The union leader said the reforms would deliver a range of improvements in services. But he added Mr Cowen must act immediately to provide leadership in implementing the agreement's reforms.

Cuts

He also criticised government budgetary decisions and claimed while it was understandable that big business would want to heap the burden of economic recovery on working people and the unemployed, it was unforgivable that the Government did so too.

"I don't believe that feeling among the members that what the country needs is a general election has changed one iota," he said.

Mr McLoone, who retires later this year, also admitted he did not want to negotiate the Croke Park deal but said it was the best that could be got.

"I am 41 years in this business," he said.
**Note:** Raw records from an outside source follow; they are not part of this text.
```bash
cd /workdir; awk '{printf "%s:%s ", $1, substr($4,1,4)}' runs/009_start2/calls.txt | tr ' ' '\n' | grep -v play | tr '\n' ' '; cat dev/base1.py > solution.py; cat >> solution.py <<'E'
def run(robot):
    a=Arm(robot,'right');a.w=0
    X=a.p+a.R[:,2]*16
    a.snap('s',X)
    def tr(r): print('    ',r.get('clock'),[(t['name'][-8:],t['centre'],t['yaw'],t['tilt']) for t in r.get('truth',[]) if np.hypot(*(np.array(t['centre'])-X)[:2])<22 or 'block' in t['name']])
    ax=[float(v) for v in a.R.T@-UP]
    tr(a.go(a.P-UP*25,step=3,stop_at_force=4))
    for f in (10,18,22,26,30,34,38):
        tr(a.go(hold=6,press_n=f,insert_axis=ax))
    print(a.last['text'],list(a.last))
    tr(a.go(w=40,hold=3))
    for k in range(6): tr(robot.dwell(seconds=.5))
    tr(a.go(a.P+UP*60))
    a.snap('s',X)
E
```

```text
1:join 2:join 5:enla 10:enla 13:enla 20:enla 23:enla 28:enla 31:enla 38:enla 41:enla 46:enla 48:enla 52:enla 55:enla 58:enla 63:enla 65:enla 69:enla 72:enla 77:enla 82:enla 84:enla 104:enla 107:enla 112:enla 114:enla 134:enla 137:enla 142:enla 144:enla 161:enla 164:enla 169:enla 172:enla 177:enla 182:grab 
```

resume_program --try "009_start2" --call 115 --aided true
"I did not come into trade unionism to negotiate deals like this.

"I never wanted, or expected, to do so."

But he said the draft deal was a major achievement for those who wanted a negotiated rather than a military solution.

"In a nutshell, Croke Park represents the most secure foundation stone we can put in place to deal with the threats and challenges we face," he said.

The Taoiseach said he had told Mr McLoone that working with unions could bring about the reforms needed and the Croke Park agreement set out how that would be achieved, sector by sector.

Meanwhile,, the Irish Medical Organisation (IMO) yesterday announced it would accept the proposed Croke Park agreement.

The organisation's decision to support the deal follows meetings of its consultant, public health doctor, junior doctor and general practitioners' committees. The IMO has 6,700 members.

The IMO said all committees had voted in favour of accepting the deal.